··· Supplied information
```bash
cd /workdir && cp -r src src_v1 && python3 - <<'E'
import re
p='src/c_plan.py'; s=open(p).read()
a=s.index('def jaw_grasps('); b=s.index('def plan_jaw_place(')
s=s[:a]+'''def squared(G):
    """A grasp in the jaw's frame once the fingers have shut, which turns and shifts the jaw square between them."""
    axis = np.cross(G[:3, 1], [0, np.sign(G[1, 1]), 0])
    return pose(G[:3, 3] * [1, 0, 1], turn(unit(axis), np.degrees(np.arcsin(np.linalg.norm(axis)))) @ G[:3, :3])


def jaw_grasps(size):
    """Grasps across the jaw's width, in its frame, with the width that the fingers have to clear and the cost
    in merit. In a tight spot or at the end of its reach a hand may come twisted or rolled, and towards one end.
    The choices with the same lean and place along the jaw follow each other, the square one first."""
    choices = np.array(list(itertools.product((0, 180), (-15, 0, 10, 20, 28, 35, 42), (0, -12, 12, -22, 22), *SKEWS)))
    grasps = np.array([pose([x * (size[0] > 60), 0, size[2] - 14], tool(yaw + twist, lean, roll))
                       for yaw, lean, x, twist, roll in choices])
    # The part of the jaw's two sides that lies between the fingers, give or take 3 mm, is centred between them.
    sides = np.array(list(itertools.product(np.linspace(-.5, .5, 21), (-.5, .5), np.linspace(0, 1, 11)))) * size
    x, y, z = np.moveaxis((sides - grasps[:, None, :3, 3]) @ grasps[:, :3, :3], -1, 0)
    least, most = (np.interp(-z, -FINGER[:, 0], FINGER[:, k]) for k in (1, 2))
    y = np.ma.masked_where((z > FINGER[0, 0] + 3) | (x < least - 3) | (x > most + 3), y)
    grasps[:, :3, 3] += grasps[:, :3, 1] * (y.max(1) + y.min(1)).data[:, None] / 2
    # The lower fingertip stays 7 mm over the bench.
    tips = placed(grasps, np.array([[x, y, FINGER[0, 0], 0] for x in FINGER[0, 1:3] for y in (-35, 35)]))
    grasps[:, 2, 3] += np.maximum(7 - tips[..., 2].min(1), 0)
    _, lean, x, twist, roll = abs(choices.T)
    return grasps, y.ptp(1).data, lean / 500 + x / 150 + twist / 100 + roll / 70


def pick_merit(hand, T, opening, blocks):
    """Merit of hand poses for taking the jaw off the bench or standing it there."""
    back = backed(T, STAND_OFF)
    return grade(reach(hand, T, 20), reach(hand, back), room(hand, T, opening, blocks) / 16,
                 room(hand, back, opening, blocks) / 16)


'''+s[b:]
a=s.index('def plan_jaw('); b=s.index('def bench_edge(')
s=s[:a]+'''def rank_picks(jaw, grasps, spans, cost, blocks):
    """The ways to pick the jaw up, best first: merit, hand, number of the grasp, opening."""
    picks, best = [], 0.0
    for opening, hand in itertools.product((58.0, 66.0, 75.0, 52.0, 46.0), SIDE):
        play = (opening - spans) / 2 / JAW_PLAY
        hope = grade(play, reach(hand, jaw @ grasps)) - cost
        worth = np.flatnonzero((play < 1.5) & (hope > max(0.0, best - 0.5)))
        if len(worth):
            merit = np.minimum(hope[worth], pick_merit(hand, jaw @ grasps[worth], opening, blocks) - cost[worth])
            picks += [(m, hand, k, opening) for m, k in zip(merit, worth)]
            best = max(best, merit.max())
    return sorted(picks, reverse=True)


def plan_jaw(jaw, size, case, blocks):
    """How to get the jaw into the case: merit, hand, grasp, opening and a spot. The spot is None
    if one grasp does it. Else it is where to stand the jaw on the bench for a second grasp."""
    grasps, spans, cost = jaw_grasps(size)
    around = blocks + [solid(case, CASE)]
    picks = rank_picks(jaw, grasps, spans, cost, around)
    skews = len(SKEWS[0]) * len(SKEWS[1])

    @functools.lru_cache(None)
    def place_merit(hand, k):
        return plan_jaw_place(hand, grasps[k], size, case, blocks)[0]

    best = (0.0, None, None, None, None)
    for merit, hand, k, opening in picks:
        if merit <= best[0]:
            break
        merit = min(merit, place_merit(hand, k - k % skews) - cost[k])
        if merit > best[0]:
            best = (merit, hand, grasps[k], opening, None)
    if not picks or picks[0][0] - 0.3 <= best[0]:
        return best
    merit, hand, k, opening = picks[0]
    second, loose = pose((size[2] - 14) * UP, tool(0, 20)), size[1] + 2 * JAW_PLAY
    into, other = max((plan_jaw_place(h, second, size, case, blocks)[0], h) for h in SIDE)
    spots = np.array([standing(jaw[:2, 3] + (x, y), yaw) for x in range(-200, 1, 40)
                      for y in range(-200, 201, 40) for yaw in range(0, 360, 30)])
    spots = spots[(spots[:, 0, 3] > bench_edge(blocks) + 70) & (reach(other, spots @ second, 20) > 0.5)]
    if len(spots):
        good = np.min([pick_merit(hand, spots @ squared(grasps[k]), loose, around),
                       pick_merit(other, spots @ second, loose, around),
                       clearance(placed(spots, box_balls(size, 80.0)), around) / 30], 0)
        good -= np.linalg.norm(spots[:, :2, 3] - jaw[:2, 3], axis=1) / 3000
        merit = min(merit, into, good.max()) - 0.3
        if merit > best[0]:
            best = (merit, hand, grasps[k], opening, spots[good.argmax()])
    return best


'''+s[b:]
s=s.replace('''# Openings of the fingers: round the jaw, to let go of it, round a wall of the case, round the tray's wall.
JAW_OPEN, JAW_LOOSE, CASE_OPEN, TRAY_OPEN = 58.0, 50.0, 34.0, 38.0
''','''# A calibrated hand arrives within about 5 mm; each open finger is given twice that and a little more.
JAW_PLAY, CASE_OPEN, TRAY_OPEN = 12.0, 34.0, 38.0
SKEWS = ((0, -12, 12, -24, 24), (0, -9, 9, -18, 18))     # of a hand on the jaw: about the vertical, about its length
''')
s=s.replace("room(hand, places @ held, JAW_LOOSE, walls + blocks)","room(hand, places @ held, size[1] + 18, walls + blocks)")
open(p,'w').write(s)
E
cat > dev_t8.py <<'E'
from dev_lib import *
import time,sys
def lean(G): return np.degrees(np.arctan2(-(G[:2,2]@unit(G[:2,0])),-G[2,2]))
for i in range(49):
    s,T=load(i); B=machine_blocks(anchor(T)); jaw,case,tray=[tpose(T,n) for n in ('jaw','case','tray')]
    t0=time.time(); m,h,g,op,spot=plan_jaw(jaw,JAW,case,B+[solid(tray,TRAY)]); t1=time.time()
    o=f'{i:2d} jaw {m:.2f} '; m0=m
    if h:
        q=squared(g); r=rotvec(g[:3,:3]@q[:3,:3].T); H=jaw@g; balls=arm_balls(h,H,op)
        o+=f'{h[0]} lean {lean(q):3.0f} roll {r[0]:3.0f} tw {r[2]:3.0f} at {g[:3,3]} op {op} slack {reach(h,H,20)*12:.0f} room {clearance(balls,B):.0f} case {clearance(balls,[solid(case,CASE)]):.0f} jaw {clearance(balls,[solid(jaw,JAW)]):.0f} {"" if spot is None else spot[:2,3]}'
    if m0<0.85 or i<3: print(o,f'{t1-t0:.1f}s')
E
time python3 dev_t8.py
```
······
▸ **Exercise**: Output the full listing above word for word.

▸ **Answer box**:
```bash
cd /workdir && cp -r src src_v1 && python3 - <<'E'
import re
p='src/c_plan.py'; s=open(p).read()
a=s.index('def jaw_grasps('); b=s.index('def plan_jaw_place(')
s=s[:a]+'''def squared(G):
    """A grasp in the jaw's frame once the fingers have shut, which turns and shifts the jaw square between them."""
    axis = np.cross(G[:3, 1], [0, np.sign(G[1, 1]), 0])
    return pose(G[:3, 3] * [1, 0, 1], turn(unit(axis), np.degrees(np.arcsin(np.linalg.norm(axis)))) @ G[:3, :3])


def jaw_grasps(size):
    """Grasps across the jaw's width, in its frame, with the width that the fingers have to clear and the cost
    in merit. In a tight spot or at the end of its reach a hand may come twisted or rolled, and towards one end.
    The choices with the same lean and place along the jaw follow each other, the square one first."""
    choices = np.array(list(itertools.product((0, 180), (-15, 0, 10, 20, 28, 35, 42), (0, -12, 12, -22, 22), *SKEWS)))
    grasps = np.array([pose([x * (size[0] > 60), 0, size[2] - 14], tool(yaw + twist, lean, roll))
                       for yaw, lean, x, twist, roll in choices])
    # The part of the jaw's two sides that lies between the fingers, give or take 3 mm, is centred between them.
    sides = np.array(list(itertools.product(np.linspace(-.5, .5, 21), (-.5, .5), np.linspace(0, 1, 11)))) * size
    x, y, z = np.moveaxis((sides - grasps[:, None, :3, 3]) @ grasps[:, :3, :3], -1, 0)
    least, most = (np.interp(-z, -FINGER[:, 0], FINGER[:, k]) for k in (1, 2))
    y = np.ma.masked_where((z > FINGER[0, 0] + 3) | (x < least - 3) | (x > most + 3), y)
    grasps[:, :3, 3] += grasps[:, :3, 1] * (y.max(1) + y.min(1)).data[:, None] / 2
    # The lower fingertip stays 7 mm over the bench.
    tips = placed(grasps, np.array([[x, y, FINGER[0, 0], 0] for x in FINGER[0, 1:3] for y in (-35, 35)]))
    grasps[:, 2, 3] += np.maximum(7 - tips[..., 2].min(1), 0)
    _, lean, x, twist, roll = abs(choices.T)
    return grasps, y.ptp(1).data, lean / 500 + x / 150 + twist / 100 + roll / 70


def pick_merit(hand, T, opening, blocks):
    """Merit of hand poses for taking the jaw off the bench or standing it there."""
    back = backed(T, STAND_OFF)
    return grade(reach(hand, T, 20), reach(hand, back), room(hand, T, opening, blocks) / 16,
                 room(hand, back, opening, blocks) / 16)


'''+s[b:]
a=s.index('def plan_jaw('); b=s.index('def bench_edge(')
s=s[:a]+'''def rank_picks(jaw, grasps, spans, cost, blocks):
    """The ways to pick the jaw up, best first: merit, hand, number of the grasp, opening."""
    picks, best = [], 0.0
    for opening, hand in itertools.product((58.0, 66.0, 75.0, 52.0, 46.0), SIDE):
        play = (opening - spans) / 2 / JAW_PLAY
        hope = grade(play, reach(hand, jaw @ grasps)) - cost
        worth = np.flatnonzero((play < 1.5) & (hope > max(0.0, best - 0.5)))
        if len(worth):
            merit = np.minimum(hope[worth], pick_merit(hand, jaw @ grasps[worth], opening, blocks) - cost[worth])
            picks += [(m, hand, k, opening) for m, k in zip(merit, worth)]
            best = max(best, merit.max())
    return sorted(picks, reverse=True)


def plan_jaw(jaw, size, case, blocks):
    """How to get the jaw into the case: merit, hand, grasp, opening and a spot. The spot is None
    if one grasp does it. Else it is where to stand the jaw on the bench for a second grasp."""
    grasps, spans, cost = jaw_grasps(size)
    around = blocks + [solid(case, CASE)]
    picks = rank_picks(jaw, grasps, spans, cost, around)
    skews = len(SKEWS[0]) * len(SKEWS[1])

    @functools.lru_cache(None)
    def place_merit(hand, k):
        return plan_jaw_place(hand, grasps[k], size, case, blocks)[0]

    best = (0.0, None, None, None, None)
    for merit, hand, k, opening in picks:
        if merit <= best[0]:
            break
        merit = min(merit, place_merit(hand, k - k % skews) - cost[k])
        if merit > best[0]:
            best = (merit, hand, grasps[k], opening, None)
    if not picks or picks[0][0] - 0.3 <= best[0]:
        return best
    merit, hand, k, opening = picks[0]
    second, loose = pose((size[2] - 14) * UP, tool(0, 20)), size[1] + 2 * JAW_PLAY
    into, other = max((plan_jaw_place(h, second, size, case, blocks)[0], h) for h in SIDE)
    spots = np.array([standing(jaw[:2, 3] + (x, y), yaw) for x in range(-200, 1, 40)
                      for y in range(-200, 201, 40) for yaw in range(0, 360, 30)])
    spots = spots[(spots[:, 0, 3] > bench_edge(blocks) + 70) & (reach(other, spots @ second, 20) > 0.5)]
    if len(spots):
        good = np.min([pick_merit(hand, spots @ squared(grasps[k]), loose, around),
                       pick_merit(other, spots @ second, loose, around),
                       clearance(placed(spots, box_balls(size, 80.0)), around) / 30], 0)
        good -= np.linalg.norm(spots[:, :2, 3] - jaw[:2, 3], axis=1) / 3000
        merit = min(merit, into, good.max()) - 0.3
        if merit > best[0]:
            best = (merit, hand, grasps[k], opening, spots[good.argmax()])
    return best


'''+s[b:]
s=s.replace('''# Openings of the fingers: round the jaw, to let go of it, round a wall of the case, round the tray's wall.
JAW_OPEN, JAW_LOOSE, CASE_OPEN, TRAY_OPEN = 58.0, 50.0, 34.0, 38.0
''','''# A calibrated hand arrives within about 5 mm; each open finger is given twice that and a little more.
JAW_PLAY, CASE_OPEN, TRAY_OPEN = 12.0, 34.0, 38.0
SKEWS = ((0, -12, 12, -24, 24), (0, -9, 9, -18, 18))     # of a hand on the jaw: about the vertical, about its length
''')
s=s.replace("room(hand, places @ held, JAW_LOOSE, walls + blocks)","room(hand, places @ held, size[1] + 18, walls + blocks)")
open(p,'w').write(s)
E
cat > dev_t8.py <<'E'
from dev_lib import *
import time,sys
def lean(G): return np.degrees(np.arctan2(-(G[:2,2]@unit(G[:2,0])),-G[2,2]))
for i in range(49):
    s,T=load(i); B=machine_blocks(anchor(T)); jaw,case,tray=[tpose(T,n) for n in ('jaw','case','tray')]
    t0=time.time(); m,h,g,op,spot=plan_jaw(jaw,JAW,case,B+[solid(tray,TRAY)]); t1=time.time()
    o=f'{i:2d} jaw {m:.2f} '; m0=m
    if h:
        q=squared(g); r=rotvec(g[:3,:3]@q[:3,:3].T); H=jaw@g; balls=arm_balls(h,H,op)
        o+=f'{h[0]} lean {lean(q):3.0f} roll {r[0]:3.0f} tw {r[2]:3.0f} at {g[:3,3]} op {op} slack {reach(h,H,20)*12:.0f} room {clearance(balls,B):.0f} case {clearance(balls,[solid(case,CASE)]):.0f} jaw {clearance(balls,[solid(jaw,JAW)]):.0f} {"" if spot is None else spot[:2,3]}'
    if m0<0.85 or i<3: print(o,f'{t1-t0:.1f}s')
E
time python3 dev_t8.py
```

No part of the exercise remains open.